Tuesday, October 13, 2009

I go a' walkin' . . .

So I recently finished the entirety of Neil Gaiman's "The Sandman" comic books in their collected forms, and have lately had a weird sense of ennui. Why am I here? Where is this going? What's next for me? Has my life really been reduced to a series of waiting games between paychecks and trying to figure out if I can afford to go out for cheap sushi or a drink?

The answer to all of these questions is the same one: Yes and No.

Yes I am here (and no I'm not). Yes, this is going somewhere (but right now it's not). Yes, something is going to happen next (and no, I won't be able to see what it is). Yes, I play the waiting game and must strain my resources between paychecks and no, I don't exactly hate it. Yes I love cheap sushi and cheap booze. No, I shouldn't spend the money on those things.

Gaiman did a great job of telling stories that were about stories. There were all sorts of stories happening within each other, twisting and turning and tying together in ways that were both telegraphed and unexpected. It's difficult to really understand the enormity of what he wrote. I've read several of those volumes more than once and I still can't quite grasp it all; meaning is right there out of the corner of my eye, and when I turn to look it's completely gone.

Meaning.

So now I wonder where my story goes, or if there is a story to tell at all. I can romanticize it or tell it like it is. Or maybe there's a romantic beauty in just telling it like it is. "What is, is." I'm not sure if there's going to be anything to tell as life continues on for me, but when it does, I'm going to tell it here.
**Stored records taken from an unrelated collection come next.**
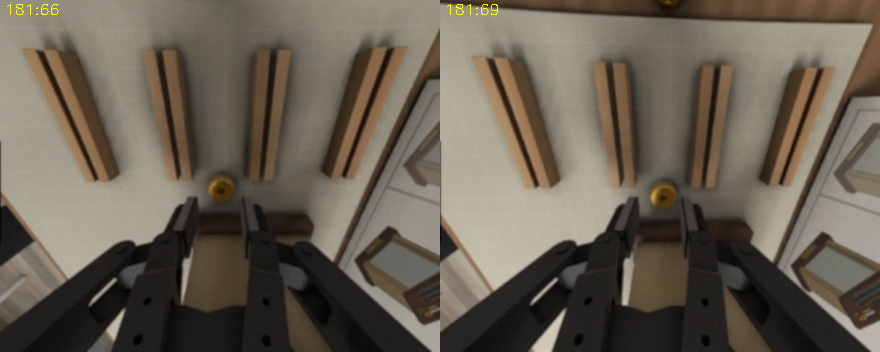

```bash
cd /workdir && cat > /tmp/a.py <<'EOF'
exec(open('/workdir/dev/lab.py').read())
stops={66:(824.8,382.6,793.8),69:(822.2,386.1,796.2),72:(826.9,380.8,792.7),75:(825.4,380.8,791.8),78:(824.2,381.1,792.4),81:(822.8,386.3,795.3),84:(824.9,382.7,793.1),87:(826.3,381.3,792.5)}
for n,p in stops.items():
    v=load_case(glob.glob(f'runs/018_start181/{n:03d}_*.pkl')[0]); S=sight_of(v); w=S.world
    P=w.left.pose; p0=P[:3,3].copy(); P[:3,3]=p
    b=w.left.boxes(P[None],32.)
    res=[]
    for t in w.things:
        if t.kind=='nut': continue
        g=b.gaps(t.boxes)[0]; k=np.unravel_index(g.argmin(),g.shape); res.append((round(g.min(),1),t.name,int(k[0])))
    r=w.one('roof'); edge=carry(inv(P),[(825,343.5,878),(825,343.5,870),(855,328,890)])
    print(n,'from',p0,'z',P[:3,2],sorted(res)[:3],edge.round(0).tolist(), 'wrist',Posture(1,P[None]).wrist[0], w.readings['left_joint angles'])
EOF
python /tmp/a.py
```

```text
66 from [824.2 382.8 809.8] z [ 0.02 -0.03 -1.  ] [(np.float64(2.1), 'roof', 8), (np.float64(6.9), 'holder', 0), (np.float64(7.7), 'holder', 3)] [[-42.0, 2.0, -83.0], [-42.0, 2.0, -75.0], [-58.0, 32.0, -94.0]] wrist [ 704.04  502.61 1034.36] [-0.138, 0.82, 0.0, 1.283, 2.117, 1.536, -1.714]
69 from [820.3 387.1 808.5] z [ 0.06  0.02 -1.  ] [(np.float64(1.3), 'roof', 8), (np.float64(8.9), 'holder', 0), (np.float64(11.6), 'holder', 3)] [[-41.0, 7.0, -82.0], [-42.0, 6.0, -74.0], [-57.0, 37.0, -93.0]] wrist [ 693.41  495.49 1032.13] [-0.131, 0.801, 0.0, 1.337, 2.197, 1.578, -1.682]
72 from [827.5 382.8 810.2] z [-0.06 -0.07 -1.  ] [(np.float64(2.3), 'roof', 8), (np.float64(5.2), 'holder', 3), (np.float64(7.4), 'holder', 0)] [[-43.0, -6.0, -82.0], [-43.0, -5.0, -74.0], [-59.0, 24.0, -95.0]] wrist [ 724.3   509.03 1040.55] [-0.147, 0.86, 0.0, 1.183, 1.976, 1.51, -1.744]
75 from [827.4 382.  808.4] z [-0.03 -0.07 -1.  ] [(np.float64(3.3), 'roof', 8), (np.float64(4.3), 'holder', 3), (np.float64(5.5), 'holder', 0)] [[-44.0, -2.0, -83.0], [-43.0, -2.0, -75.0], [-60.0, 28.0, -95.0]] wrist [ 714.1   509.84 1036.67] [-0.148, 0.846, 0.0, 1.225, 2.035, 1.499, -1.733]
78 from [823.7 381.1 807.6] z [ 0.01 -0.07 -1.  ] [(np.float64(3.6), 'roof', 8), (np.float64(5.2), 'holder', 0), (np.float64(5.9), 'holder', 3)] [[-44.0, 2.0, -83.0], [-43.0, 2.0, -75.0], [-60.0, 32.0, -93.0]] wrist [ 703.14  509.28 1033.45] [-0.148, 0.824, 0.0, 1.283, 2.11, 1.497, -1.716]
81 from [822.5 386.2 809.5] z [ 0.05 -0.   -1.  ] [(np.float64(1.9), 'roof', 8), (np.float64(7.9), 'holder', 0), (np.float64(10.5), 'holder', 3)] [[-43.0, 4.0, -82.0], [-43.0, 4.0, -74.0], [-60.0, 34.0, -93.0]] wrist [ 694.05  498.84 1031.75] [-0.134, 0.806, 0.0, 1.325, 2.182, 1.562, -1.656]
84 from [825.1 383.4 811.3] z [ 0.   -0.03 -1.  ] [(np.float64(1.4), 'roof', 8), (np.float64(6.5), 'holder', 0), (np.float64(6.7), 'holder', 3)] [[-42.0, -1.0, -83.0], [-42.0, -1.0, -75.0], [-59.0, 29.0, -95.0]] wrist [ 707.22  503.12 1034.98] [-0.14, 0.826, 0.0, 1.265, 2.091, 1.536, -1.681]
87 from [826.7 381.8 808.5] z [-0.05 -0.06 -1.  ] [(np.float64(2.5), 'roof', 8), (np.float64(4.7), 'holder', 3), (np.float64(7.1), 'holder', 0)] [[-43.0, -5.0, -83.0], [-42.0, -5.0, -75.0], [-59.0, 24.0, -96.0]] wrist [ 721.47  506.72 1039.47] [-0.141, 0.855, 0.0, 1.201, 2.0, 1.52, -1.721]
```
And that's the answer for now.


Spaces and places and faces and traces,
They turn and they turn,
And they all go to pieces.
And I can't describe
What's in front of my eyes.
It's just you.

Friday, October 9, 2009

Fall and Fall things.

Autumn/Fall is my absolute favorite season. A lot of great things have happened to me in the Fall, and a lot of great things happen every Fall regardless. Now that my engagement along with the beginning of Josh and I's relationship is synonymous with the season, it's even got sappy undertones.



Fall's got great beverages like apple cider and orange cocoa and stuff made with rum. It's got great food that you can feel guilt-free about. It's got great movies (our Netflix queue has been dominated by horror and thrillers lately--"The Thing" remake, "Adams Family Values" and "The Unborn" are on their way today). It's got such a friendly atmosphere that Winter can almost match, but only barely.

The thing about Winter is that while the holidays generate that warm and fuzzy feeling in us all, there's still that undertone of commercialism and panic that comes with this need to give and create perfection amongst complete and utter chaos. Anyone who has worked retail during the Christmas season will tell you this--9 hours a day on your feet helping ungrateful people will suck the spirit of the season right out of you, even if you're wearing a gold lapel pin that lights up and plays "Carol of the Bells."

However there's no such obligation during Fall (save the end of the season when American Thanksgiving transitions us into Winter). Yet doesn't it seem like everyone seems friendlier or happier or just a bit more cheerful? It's this electricity in the air that can't be matched. A sense of fun and carefree and routine, really, that's left over from the Summer and needs to burst into the atmosphere before Winter forces us all indoors and out of each other's way. The Fall is our last chance to get out and do something; to travel or take a walk with short sleeves on or get out of the house on a daily basis. It's this unspoken energy that runs along the surface of the days in the Fall that truly makes me love the season.

Not to mention that for Seattle, we've had an absolutely beautiful Fall this year.



Next weekend we're driving out to Coeur d'Alene to see my family. I'm hoping the weather stays strong for our trip. 7 hours is a long drive, but it'll be worth it to see them all for a bit. My family decorates the hell out of their home for Halloween, and I can't wait to see what absurdities my dad has created this year. I have such vivid memories of getting bundled up and decorating the outside of the house with him (really, I'm sure I was running around and un-boxing decorations and causing more distractions then help--yet he still let me "help" in my own way). Although when I was very young it was more likely an apartment or two bedroom rental or duplex; we lived in so many homes when I was small, but my family managed to make every single one feel as homey as possible. Decorating it for Halloween was one way that my parents maintained that sense of normalcy for me.

After an hour or more or when ever the serious decorating had to begin, my mom would scoop me up and put me inside with some apple cider and a snack, and leave me with the television playing Halloween-themed Disney cartoons while she went outside to help my dad finish. I was a pretty self-sufficient kid, or so I've been told. My parents couldn't have been much older than Josh and I are now; they were so young. it would be neat to go back and see if they were anything like us in those early days, fresh out of school with a kid and not much money and not much of a life plan, either.


"I'm dead babe; dead as dead can be.
It's all because a zombie ate me.
You loved me when I was alive,
But now you see that I'm on the other side.
I still wanna go out with you,
But there's something that you've gotta do.
Give your life up and over to me.
Come on, you'll see how happy we can be."